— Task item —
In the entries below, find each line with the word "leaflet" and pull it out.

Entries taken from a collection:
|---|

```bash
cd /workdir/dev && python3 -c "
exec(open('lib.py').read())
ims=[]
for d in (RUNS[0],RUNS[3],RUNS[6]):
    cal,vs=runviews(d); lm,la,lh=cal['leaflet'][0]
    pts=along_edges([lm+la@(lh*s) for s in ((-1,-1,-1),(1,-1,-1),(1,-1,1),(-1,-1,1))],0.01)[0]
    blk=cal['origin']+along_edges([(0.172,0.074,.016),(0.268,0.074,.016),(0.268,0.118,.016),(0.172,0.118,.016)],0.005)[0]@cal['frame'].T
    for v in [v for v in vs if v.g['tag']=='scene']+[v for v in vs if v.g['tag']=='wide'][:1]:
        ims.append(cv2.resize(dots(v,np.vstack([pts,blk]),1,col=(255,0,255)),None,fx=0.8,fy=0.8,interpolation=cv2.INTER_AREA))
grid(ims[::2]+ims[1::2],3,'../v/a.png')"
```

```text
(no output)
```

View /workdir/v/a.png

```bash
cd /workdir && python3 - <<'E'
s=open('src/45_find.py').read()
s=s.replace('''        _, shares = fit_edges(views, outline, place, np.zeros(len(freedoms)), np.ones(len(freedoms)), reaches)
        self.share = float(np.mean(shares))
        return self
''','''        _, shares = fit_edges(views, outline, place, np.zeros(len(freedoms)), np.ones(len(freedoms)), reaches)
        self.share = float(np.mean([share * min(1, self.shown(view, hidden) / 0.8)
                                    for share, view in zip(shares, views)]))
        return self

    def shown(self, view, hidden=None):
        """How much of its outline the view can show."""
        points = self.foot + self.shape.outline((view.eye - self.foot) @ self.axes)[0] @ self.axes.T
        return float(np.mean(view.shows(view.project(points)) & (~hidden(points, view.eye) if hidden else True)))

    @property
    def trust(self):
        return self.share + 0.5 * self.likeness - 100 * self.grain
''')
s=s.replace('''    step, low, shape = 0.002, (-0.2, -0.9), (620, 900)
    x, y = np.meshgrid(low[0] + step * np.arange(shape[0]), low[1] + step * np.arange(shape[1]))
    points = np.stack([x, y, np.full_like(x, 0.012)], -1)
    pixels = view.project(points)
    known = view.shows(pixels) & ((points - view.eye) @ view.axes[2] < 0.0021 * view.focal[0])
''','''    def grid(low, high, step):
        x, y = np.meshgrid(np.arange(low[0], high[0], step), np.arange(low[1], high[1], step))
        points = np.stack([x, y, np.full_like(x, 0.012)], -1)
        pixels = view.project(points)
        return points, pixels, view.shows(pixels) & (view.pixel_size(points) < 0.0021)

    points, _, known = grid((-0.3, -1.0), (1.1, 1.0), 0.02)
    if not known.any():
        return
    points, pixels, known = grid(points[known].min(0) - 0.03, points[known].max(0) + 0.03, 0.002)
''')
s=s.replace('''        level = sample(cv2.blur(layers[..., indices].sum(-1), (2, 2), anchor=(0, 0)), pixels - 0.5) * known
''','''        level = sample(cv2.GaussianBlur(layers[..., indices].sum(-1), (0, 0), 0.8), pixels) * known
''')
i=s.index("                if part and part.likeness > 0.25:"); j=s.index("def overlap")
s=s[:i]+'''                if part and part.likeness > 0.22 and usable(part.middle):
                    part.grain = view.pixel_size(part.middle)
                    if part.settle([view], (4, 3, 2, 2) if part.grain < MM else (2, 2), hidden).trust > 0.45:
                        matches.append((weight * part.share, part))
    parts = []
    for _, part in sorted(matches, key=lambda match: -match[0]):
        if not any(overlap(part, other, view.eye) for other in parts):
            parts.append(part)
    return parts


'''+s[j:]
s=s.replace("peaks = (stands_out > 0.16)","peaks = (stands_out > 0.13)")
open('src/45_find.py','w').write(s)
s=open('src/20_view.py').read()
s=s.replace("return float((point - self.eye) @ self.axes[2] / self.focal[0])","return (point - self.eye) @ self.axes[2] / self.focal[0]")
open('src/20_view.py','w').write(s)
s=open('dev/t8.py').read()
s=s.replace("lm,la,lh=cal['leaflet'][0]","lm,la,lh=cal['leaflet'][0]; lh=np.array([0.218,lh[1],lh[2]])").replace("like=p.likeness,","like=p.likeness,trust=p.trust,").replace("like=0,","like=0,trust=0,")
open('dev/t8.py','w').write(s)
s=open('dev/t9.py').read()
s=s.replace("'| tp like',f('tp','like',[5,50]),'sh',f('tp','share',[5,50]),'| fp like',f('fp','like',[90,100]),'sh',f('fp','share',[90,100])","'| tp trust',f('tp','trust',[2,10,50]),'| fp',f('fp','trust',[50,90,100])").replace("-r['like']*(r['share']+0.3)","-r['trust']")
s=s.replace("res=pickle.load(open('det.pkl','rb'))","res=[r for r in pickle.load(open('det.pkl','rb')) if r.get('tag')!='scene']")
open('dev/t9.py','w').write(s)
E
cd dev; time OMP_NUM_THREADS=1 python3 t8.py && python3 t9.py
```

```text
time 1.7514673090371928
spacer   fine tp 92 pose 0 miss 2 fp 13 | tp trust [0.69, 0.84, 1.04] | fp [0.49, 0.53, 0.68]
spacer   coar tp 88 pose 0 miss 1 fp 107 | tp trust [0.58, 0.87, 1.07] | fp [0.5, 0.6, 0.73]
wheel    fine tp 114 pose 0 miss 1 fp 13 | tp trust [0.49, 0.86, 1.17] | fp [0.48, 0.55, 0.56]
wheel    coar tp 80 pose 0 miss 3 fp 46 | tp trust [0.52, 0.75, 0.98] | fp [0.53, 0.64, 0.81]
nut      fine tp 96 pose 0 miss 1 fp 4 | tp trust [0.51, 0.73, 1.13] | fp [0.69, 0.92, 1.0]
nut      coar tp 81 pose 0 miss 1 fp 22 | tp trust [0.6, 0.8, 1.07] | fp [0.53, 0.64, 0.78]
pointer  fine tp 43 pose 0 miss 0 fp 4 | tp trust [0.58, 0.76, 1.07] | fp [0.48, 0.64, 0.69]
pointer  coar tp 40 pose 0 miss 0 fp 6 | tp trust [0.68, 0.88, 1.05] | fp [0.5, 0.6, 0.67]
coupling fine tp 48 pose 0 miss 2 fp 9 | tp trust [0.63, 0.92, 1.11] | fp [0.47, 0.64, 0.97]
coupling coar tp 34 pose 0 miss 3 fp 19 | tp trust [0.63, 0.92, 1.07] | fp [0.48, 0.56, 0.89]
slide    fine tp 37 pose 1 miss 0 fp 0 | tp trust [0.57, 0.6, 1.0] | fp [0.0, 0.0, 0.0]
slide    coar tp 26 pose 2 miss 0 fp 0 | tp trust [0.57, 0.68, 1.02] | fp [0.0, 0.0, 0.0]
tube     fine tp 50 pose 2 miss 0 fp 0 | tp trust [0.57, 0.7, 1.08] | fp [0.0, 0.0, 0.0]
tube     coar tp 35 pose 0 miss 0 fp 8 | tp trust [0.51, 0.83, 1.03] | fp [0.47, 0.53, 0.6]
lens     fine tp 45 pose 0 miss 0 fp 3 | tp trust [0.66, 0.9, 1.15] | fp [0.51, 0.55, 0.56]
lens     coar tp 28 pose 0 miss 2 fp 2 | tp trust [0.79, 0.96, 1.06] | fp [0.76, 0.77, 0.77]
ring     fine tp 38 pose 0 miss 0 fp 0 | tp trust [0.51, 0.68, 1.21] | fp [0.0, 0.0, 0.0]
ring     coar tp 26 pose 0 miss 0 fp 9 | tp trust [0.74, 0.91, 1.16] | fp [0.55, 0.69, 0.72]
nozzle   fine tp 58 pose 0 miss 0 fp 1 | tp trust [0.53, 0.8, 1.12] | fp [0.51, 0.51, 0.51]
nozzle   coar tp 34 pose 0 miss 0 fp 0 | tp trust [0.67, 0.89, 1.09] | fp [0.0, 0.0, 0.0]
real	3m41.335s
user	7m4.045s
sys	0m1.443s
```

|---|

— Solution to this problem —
    cal,vs=runviews(d); lm,la,lh=cal['leaflet'][0]
s=s.replace("lm,la,lh=cal['leaflet'][0]","lm,la,lh=cal['leaflet'][0]; lh=np.array([0.218,lh[1],lh[2]])").replace("like=p.likeness,","like=p.likeness,trust=p.trust,").replace("like=0,","like=0,trust=0,")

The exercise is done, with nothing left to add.